Tuttavia la posizione della Bei, che a dicembre aveva puntualizzato che “la possibilità di considerare accettabile la procedura negoziata prevista sarebbe stata valutata in una fase successiva”, oggi pare possibilista, sulla base del percorso derogatorio previsto per le opere come la diga: “Secondo il Mims, le procedure afferenti agli investimenti pubblici finanziati, in tutto o in parte, con le risorse previste dal Pnrr e dal Pnc (il fondo complementare in cui rientrano diga e altre opere portuali, nda) e dai programmi cofinanziati dai fondi strutturali dell’Unione europea, in deroga alla normativa applicabile, è stata prevista (art. 48, comma 5, della legge. n. 108/2021) la possibilità di bandire un appalto integrato semplificato ponendo a base di gara il progetto di fattibilità tecnica ed economica. Tale deroga è destinata ad opere e interventi finanziati dall’Unione europea, nel cui quadro opera la Bei. In questo contesto, la diga è stata inserita tra le ‘opere pubbliche di particolare complessità o di rilevante impatto’ per le quali il Pnrr (articolo 44 del DL 77/21 (All. 7)) prevede una procedura speciale di appalto integrato complesso in cui: il progetto di fattibilità tecnica ed economica (I livello progettuale) viene autorizzato con un iter accelerato, anche in materia di Via; l’affidamento viene effettuato su detto livello progettuale: l’appalto in tal modo comprende anche lo sviluppo del progetto definitivo ed esecutivo, oltre ai lavori”.
La nota odierna dell’Adsp ha intanto suscitato la reazione di Enrico Giovannini, ministro uscente delle Infrastrutture e della Mobilità Sostenibili, che ha detto: “La partecipazione di due importanti raggruppamenti alla nuova gara per la realizzazione della diga foranea di Genova è una notizia molto positiva, che consente di procedere verso la realizzazione di un’opera fondamentale. Mi auguro che le valutazioni tecniche ed economiche possano essere effettuate al più presto per arrivare rapidamente all’avvio delle attività”.

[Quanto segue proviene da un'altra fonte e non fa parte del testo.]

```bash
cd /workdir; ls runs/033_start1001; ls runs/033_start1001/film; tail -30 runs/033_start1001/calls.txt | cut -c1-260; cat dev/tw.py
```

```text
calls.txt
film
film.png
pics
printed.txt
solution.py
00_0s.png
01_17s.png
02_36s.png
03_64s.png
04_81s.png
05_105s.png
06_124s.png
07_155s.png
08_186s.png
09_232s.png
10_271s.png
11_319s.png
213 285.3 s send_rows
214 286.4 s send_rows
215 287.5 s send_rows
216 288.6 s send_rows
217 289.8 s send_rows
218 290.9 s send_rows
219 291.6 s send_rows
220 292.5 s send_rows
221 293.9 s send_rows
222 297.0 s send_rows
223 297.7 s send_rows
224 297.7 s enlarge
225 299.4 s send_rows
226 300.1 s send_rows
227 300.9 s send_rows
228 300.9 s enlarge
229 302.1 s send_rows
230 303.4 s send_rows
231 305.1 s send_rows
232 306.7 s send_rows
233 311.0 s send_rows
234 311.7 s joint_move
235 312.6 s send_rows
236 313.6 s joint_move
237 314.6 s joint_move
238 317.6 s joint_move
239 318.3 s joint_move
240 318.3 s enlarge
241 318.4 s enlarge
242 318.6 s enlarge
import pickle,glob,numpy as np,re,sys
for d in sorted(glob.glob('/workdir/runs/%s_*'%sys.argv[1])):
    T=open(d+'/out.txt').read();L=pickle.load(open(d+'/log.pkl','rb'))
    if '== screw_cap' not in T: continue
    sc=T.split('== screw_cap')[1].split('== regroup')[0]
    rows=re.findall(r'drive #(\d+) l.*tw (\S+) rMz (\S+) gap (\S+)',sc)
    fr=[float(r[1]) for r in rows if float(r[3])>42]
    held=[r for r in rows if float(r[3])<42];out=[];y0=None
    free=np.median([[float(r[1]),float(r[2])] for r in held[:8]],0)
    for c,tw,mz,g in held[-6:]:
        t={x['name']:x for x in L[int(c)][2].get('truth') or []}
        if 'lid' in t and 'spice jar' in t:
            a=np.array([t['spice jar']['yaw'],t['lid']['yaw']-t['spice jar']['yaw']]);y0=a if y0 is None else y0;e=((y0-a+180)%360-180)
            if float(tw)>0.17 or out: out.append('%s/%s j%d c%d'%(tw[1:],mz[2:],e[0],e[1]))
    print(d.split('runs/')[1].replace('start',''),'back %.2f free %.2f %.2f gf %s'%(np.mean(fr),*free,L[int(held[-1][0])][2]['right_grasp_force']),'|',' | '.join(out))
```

Rimane scettico invece Piero Silva, l’ex responsabile della direzione tecnica del project management dell’opera, dimessosi in polemica con la port authority di Genova per il rifiuto di valutare alternative a un progetto a sua modo di vedere concettualmente sbagliato e tecnicamente quasi irrealizzabile se non con costi e tempi maggiori di quelli preventivati: “Presumibile che buona parte del rialzo del costo sia legato al maggior quantitativo di rocce che le cordate devono ritenere necessarie al consolidamento di un terreno instabile come quello interessato dal progetto voluto da Adsp. Usare più rocce, però, non ridurrà il rischio di collasso, ma moltiplicherà quello di dispersione di torbidità, costerà molto di più e allungherà ulteriormente i tempi in caso non crolli tutto prima. Il tutto quando tutti sono perfettamente coscienti che un’ottima alternativa, con diga costruita su fondali a -30 metri invece che a -50, sarebbe perfettamente possibile. Senza aumento di costi, cioè con 900 milioni, e di tempi (8 anni invece che 15-25), con impiego di solo 2 milioni di tonnellate di rocce (non le 11 previste ora destinate ad aumentare). E che sarebbe veramente utile al porto”.